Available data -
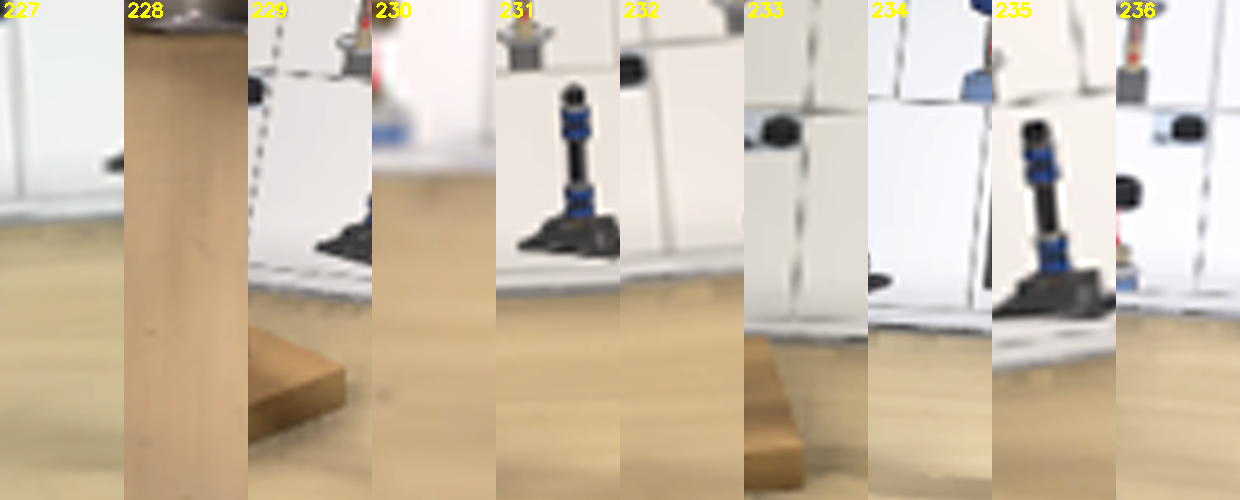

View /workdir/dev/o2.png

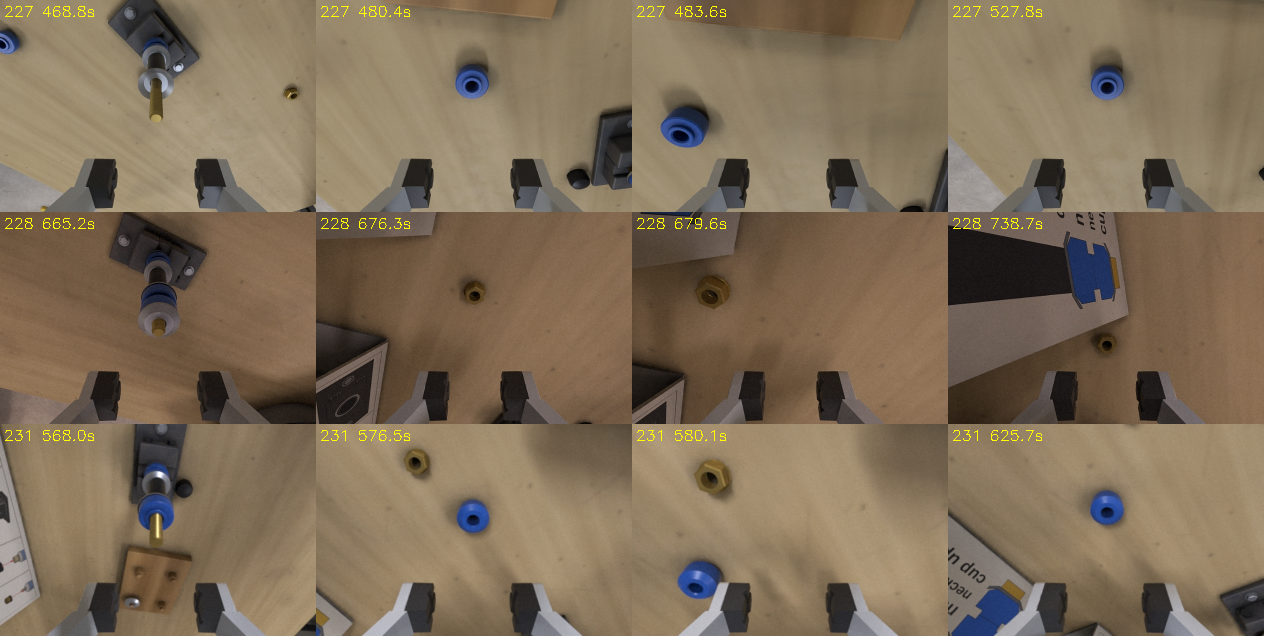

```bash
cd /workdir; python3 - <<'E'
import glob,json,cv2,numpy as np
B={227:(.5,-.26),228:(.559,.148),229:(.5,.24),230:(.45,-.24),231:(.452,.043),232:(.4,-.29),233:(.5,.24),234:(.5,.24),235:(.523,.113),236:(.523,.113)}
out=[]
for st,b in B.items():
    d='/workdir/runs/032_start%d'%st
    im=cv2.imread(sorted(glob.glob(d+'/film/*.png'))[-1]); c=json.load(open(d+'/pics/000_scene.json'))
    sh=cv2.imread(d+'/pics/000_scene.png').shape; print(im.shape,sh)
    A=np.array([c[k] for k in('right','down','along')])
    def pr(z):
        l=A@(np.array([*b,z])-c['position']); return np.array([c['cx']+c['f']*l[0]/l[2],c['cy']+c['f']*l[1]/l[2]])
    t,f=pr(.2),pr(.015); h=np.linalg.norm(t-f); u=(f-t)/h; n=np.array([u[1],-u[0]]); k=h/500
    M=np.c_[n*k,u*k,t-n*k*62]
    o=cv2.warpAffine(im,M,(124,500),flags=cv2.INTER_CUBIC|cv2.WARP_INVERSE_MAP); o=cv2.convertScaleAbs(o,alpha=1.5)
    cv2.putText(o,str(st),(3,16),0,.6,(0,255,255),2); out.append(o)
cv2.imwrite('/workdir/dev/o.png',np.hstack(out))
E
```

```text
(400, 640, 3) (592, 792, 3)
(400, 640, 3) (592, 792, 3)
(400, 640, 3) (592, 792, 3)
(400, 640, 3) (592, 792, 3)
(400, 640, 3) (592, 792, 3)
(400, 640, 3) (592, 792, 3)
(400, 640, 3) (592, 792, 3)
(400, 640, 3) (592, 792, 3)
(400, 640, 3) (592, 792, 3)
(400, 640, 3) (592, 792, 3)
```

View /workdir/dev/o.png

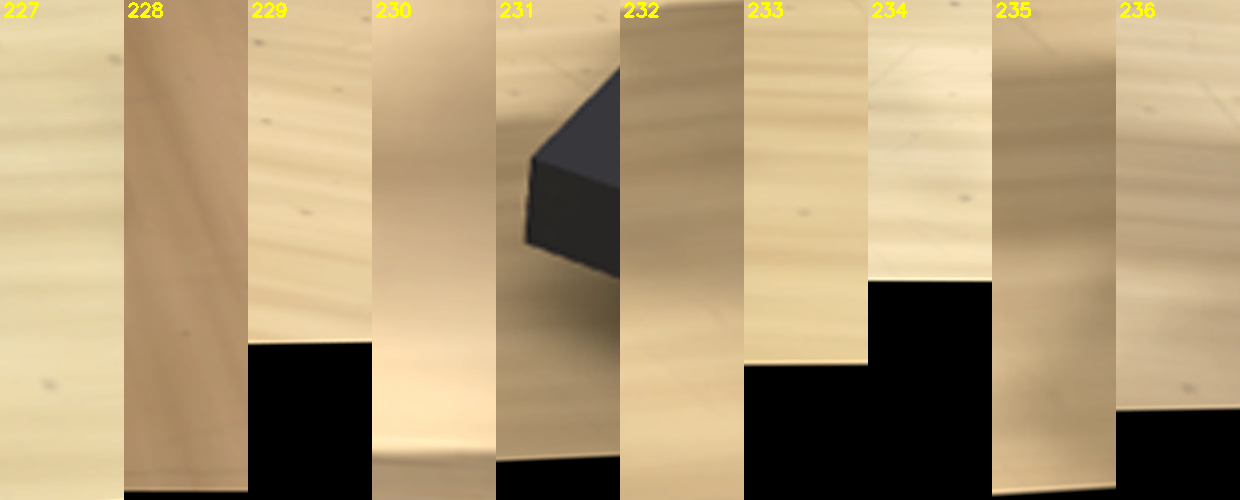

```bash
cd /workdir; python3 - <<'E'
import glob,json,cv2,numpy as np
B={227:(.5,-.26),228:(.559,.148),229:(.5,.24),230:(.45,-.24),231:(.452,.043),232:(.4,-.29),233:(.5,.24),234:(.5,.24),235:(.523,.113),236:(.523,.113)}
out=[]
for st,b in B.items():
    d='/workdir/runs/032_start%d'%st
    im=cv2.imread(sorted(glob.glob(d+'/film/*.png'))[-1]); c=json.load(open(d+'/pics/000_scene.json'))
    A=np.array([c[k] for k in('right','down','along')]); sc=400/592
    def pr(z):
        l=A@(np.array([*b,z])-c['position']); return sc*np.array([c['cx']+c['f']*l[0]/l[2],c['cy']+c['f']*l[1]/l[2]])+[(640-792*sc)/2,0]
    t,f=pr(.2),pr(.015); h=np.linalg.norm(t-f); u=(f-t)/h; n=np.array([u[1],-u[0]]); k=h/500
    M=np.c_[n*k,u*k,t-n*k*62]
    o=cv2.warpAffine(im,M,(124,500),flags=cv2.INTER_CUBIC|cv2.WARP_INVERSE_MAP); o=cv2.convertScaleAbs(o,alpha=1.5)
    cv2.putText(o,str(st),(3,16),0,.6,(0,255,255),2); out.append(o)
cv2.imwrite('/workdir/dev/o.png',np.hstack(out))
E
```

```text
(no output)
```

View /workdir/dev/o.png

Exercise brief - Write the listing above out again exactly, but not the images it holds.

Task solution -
View /workdir/dev/o2.png


```bash
cd /workdir; python3 - <<'E'
import glob,json,cv2,numpy as np
B={227:(.5,-.26),228:(.559,.148),229:(.5,.24),230:(.45,-.24),231:(.452,.043),232:(.4,-.29),233:(.5,.24),234:(.5,.24),235:(.523,.113),236:(.523,.113)}
out=[]
for st,b in B.items():
    d='/workdir/runs/032_start%d'%st
    im=cv2.imread(sorted(glob.glob(d+'/film/*.png'))[-1]); c=json.load(open(d+'/pics/000_scene.json'))
    sh=cv2.imread(d+'/pics/000_scene.png').shape; print(im.shape,sh)
    A=np.array([c[k] for k in('right','down','along')])
    def pr(z):
        l=A@(np.array([*b,z])-c['position']); return np.array([c['cx']+c['f']*l[0]/l[2],c['cy']+c['f']*l[1]/l[2]])
    t,f=pr(.2),pr(.015); h=np.linalg.norm(t-f); u=(f-t)/h; n=np.array([u[1],-u[0]]); k=h/500
    M=np.c_[n*k,u*k,t-n*k*62]
    o=cv2.warpAffine(im,M,(124,500),flags=cv2.INTER_CUBIC|cv2.WARP_INVERSE_MAP); o=cv2.convertScaleAbs(o,alpha=1.5)
    cv2.putText(o,str(st),(3,16),0,.6,(0,255,255),2); out.append(o)
cv2.imwrite('/workdir/dev/o.png',np.hstack(out))
E
```

```text
(400, 640, 3) (592, 792, 3)
(400, 640, 3) (592, 792, 3)
(400, 640, 3) (592, 792, 3)
(400, 640, 3) (592, 792, 3)
(400, 640, 3) (592, 792, 3)
(400, 640, 3) (592, 792, 3)
(400, 640, 3) (592, 792, 3)
(400, 640, 3) (592, 792, 3)
(400, 640, 3) (592, 792, 3)
(400, 640, 3) (592, 792, 3)
```

View /workdir/dev/o.png


```bash
cd /workdir; python3 - <<'E'
import glob,json,cv2,numpy as np
B={227:(.5,-.26),228:(.559,.148),229:(.5,.24),230:(.45,-.24),231:(.452,.043),232:(.4,-.29),233:(.5,.24),234:(.5,.24),235:(.523,.113),236:(.523,.113)}
out=[]
for st,b in B.items():
    d='/workdir/runs/032_start%d'%st
    im=cv2.imread(sorted(glob.glob(d+'/film/*.png'))[-1]); c=json.load(open(d+'/pics/000_scene.json'))
    A=np.array([c[k] for k in('right','down','along')]); sc=400/592
    def pr(z):
        l=A@(np.array([*b,z])-c['position']); return sc*np.array([c['cx']+c['f']*l[0]/l[2],c['cy']+c['f']*l[1]/l[2]])+[(640-792*sc)/2,0]
    t,f=pr(.2),pr(.015); h=np.linalg.norm(t-f); u=(f-t)/h; n=np.array([u[1],-u[0]]); k=h/500
    M=np.c_[n*k,u*k,t-n*k*62]
    o=cv2.warpAffine(im,M,(124,500),flags=cv2.INTER_CUBIC|cv2.WARP_INVERSE_MAP); o=cv2.convertScaleAbs(o,alpha=1.5)
    cv2.putText(o,str(st),(3,16),0,.6,(0,255,255),2); out.append(o)
cv2.imwrite('/workdir/dev/o.png',np.hstack(out))
E
```

```text
(no output)
```

View /workdir/dev/o.png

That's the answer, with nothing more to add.